After the transfer of the company and the change of legal person, the shareholders have also changed, and the equity has also been transferred. What this company will do in the future has nothing to d

After the transfer of the company and the change of legal person, the shareholders have also changed, and the equity has also been transferred. What this company will do in the future has nothing to do with me, right? Chapter III of the new Company Law, which came into effect on June 65438+1 October1,2006, has detailed legal provisions on the equity transfer of limited liability companies. According to the legal provisions and legal practice, the following four issues should be paid attention to in the equity transfer of limited liability companies.

1. The conditions for equity transfer vary from transferee to transferee.

1. Share transfer between shareholders. Shareholders of a limited liability company may transfer all or part of their shares to each other. As long as the transferor and the transferee reach an agreement, this type of equity transfer is unrestricted, and there is no need to obtain the consent of other shareholders or convene a general meeting of shareholders. The company may directly register the change with the registration authority.

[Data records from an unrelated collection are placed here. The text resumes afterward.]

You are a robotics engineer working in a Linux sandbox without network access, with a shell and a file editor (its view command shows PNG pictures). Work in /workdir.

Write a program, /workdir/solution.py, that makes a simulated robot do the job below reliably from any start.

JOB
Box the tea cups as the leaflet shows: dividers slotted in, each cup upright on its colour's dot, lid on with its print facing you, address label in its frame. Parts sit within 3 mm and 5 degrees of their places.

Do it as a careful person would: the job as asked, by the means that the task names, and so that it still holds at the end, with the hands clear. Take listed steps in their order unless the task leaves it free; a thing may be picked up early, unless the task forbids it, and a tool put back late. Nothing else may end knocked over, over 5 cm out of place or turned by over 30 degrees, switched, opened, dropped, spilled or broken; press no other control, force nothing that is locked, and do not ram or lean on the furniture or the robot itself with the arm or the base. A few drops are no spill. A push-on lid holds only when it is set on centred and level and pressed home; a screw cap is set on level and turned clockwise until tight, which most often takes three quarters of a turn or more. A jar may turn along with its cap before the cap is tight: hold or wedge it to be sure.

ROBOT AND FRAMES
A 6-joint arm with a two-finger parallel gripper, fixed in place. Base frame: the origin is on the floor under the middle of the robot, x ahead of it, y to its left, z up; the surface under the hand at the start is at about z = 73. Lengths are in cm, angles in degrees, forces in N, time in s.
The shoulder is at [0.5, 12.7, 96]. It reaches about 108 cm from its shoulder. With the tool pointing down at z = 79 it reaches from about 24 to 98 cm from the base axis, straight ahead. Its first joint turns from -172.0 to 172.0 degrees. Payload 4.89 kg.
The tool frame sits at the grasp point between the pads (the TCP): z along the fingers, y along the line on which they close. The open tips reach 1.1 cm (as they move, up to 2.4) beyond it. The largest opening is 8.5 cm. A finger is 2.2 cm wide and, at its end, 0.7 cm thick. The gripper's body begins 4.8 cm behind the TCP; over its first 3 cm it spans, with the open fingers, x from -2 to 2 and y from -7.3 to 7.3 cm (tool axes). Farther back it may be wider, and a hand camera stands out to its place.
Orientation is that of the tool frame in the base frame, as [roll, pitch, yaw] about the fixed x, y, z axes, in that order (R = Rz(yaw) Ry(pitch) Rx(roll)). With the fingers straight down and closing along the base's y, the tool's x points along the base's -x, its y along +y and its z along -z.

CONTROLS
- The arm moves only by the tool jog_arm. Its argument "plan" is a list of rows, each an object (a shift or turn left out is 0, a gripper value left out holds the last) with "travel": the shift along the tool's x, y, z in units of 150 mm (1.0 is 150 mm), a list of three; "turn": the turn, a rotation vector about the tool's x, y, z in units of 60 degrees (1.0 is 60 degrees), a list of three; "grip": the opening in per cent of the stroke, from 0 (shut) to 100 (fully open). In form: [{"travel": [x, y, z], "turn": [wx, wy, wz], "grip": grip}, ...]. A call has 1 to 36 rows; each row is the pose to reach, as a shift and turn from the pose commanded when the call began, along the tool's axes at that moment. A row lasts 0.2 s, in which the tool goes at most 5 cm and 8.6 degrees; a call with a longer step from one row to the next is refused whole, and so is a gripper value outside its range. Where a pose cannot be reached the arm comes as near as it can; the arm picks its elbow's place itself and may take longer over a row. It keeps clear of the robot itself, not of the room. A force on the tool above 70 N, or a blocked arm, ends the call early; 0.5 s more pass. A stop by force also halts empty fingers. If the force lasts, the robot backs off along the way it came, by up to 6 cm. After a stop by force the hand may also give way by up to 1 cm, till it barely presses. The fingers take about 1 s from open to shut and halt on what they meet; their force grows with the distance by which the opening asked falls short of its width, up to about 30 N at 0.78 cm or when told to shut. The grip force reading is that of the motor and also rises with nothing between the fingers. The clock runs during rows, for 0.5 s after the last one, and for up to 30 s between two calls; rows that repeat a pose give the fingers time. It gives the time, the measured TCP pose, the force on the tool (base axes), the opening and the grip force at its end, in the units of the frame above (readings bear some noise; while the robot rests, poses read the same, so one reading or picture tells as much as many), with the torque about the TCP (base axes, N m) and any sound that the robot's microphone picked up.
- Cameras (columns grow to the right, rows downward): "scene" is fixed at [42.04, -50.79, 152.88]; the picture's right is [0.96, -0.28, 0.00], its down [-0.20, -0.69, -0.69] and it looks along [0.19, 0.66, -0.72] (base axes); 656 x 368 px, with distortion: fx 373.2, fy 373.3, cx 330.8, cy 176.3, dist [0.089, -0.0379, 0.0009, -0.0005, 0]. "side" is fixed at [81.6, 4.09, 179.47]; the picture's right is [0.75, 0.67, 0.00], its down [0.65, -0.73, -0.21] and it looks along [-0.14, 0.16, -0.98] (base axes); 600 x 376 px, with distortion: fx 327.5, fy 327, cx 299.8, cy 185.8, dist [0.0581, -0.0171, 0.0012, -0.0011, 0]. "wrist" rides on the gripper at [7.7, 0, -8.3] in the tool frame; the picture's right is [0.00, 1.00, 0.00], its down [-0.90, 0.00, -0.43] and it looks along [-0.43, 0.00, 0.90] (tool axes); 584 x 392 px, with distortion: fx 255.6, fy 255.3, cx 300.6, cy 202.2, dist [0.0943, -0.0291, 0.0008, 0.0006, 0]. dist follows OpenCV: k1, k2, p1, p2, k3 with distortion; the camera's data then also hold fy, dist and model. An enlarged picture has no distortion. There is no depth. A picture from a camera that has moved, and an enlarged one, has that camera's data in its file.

2. Transfer equity to people other than shareholders. Shareholders can transfer their shares to people other than shareholders of the company, but they must be agreed by more than half of the other shareholders. When transferring its shares, a shareholder shall notify other shareholders in writing of the transfer of shares and obtain the consent. If other shareholders fail to reply within 30 days from the date of receiving the written notice, they shall be deemed to have agreed to the transfer. If more than half of the other shareholders do not agree to the transfer, the shareholders who do not agree shall purchase the transferred equity; Do not buy, as agreed to transfer.

What needs special attention is that in terms of equity transfer, China's company law fully respects the special provisions of the company's articles of association. Where there are special provisions on equity transfer in the articles of association, such special provisions shall be directly applied for equity transfer. Therefore, the shareholders of the company can specifically restrict the transfer of shares in the articles of association according to their own wishes.

Second, the issue of shareholders' preemptive right.

1. With the consent of the shareholders, other shareholders have the preemptive right to the shares transferred to people other than the shareholders of the company. If two or more shareholders claim to exercise the preemptive right, their respective purchase proportions shall be determined through consultation; If negotiation fails, the preemptive right shall be exercised in accordance with their respective investment proportions at the time of transfer.

As mentioned above, shareholders of a company can specifically restrict the transfer of shares in the articles of association according to their own wishes, and the issue of shareholders' preemptive right is no exception. For example, the company's articles of association can stipulate the waiver and revocation of the preemptive right.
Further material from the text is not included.